Avoid Social Media that May Call the Severity of Your Injuries into Question. Insurance adjusters and lawyer review social media. Thus talking about your golf or tennis game may suggest to some that you were not hurt, since you were able to play sports. However, many people don’t realize that social media usage can have implications for a car accident victim’s ability to recover compensation.
Most compensation for pain and suffering reflects a victim’s limited day-to-day activities. If a car accident victim claims to be in significant pain and unable to engage in daily activities without discomfort, it contradicts those claims to post pictures of going out with friends, exercising, traveling, or engaging in other leisure activities that tend to indicate good health. Of course if you do post we would argue that you played through significant pain.
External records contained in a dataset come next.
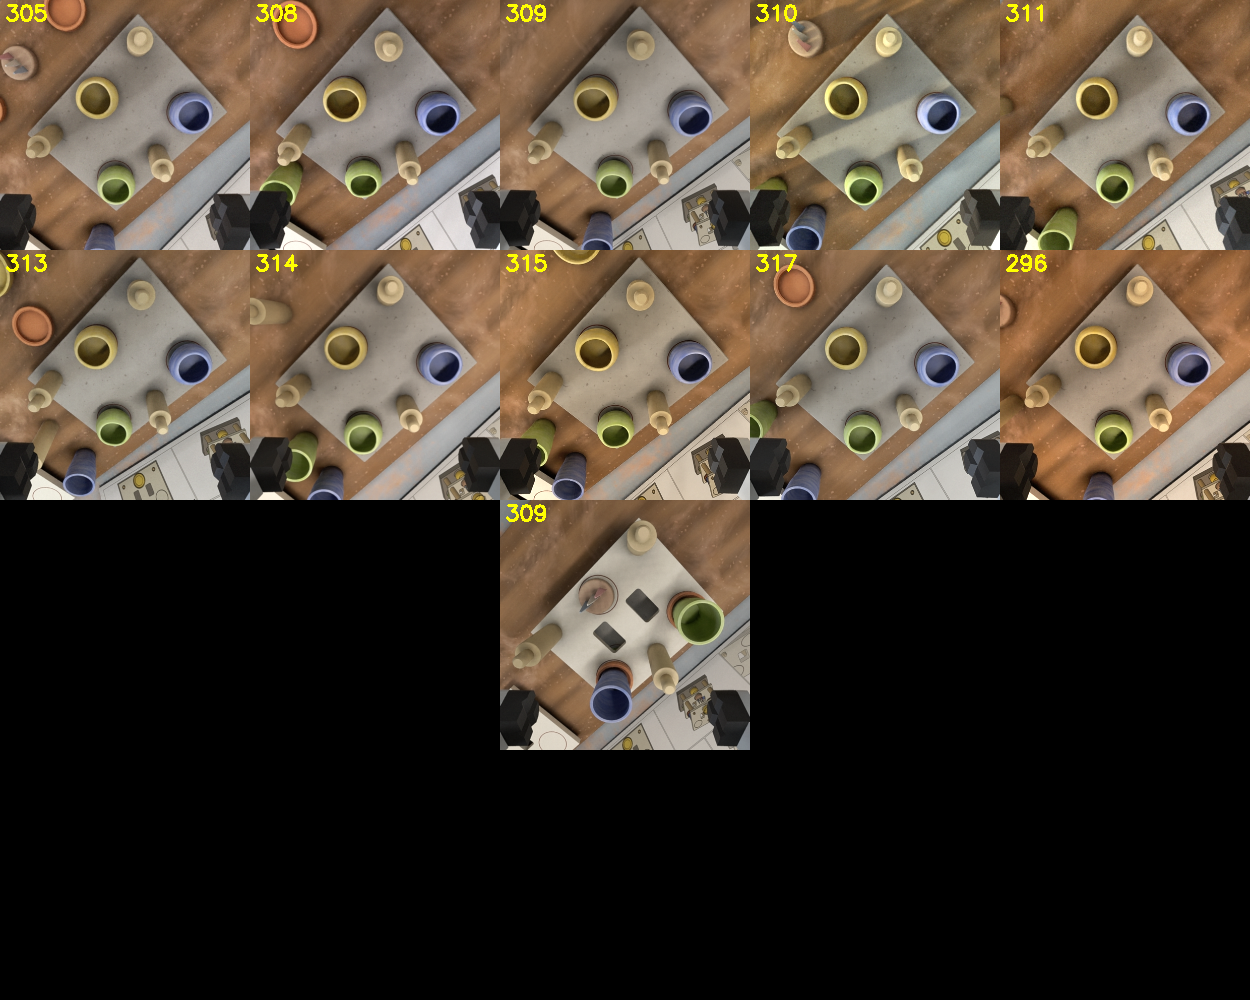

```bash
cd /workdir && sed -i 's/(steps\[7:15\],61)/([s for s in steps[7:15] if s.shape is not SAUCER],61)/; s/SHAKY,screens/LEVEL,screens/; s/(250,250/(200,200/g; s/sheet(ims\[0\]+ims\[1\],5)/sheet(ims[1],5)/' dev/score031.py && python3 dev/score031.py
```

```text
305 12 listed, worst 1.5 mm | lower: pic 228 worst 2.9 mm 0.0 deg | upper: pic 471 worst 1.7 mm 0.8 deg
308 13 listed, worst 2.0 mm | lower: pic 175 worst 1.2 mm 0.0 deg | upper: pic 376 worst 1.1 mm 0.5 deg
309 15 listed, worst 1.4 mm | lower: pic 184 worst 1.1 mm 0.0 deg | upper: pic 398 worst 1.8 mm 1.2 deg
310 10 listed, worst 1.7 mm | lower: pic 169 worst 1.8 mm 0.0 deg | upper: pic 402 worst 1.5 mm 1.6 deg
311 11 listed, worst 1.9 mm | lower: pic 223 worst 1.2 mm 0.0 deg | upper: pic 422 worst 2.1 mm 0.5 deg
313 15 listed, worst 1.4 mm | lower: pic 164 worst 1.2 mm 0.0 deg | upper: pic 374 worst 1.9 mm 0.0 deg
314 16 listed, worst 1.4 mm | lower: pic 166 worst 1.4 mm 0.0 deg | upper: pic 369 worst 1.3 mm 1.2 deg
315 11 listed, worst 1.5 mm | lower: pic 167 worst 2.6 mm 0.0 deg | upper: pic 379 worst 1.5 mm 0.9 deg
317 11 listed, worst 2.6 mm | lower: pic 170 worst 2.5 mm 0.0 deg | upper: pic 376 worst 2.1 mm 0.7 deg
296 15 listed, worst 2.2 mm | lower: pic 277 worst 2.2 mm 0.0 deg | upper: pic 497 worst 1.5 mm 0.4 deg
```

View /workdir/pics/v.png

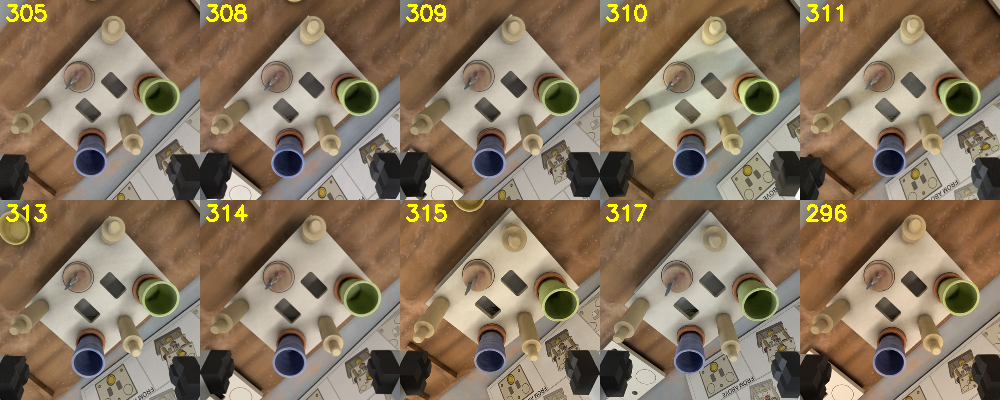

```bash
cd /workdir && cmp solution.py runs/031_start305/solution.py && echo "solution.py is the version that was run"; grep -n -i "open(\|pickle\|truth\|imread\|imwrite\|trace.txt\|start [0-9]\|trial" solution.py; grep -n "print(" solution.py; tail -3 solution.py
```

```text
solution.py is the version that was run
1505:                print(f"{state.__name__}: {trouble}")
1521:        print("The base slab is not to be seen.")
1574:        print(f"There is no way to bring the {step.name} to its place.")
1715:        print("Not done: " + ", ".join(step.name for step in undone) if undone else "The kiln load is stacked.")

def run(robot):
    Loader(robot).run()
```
The other side uses these posts as justification to lower or even completely withdraw a settlement offer. Don’t Discuss the Accident with the Other Party’s Insurance Company or Lawyer. Not only will your attorney never know what you told the other party but it is common for the other party to write down what they “thought” they heard you say. It is important for victims to remember that the other party’s attorney is ethically bound to represent his or her client’s interests. In addition, insurance companies are in the business of making money and train their adjusters to minimize the amount paid to you.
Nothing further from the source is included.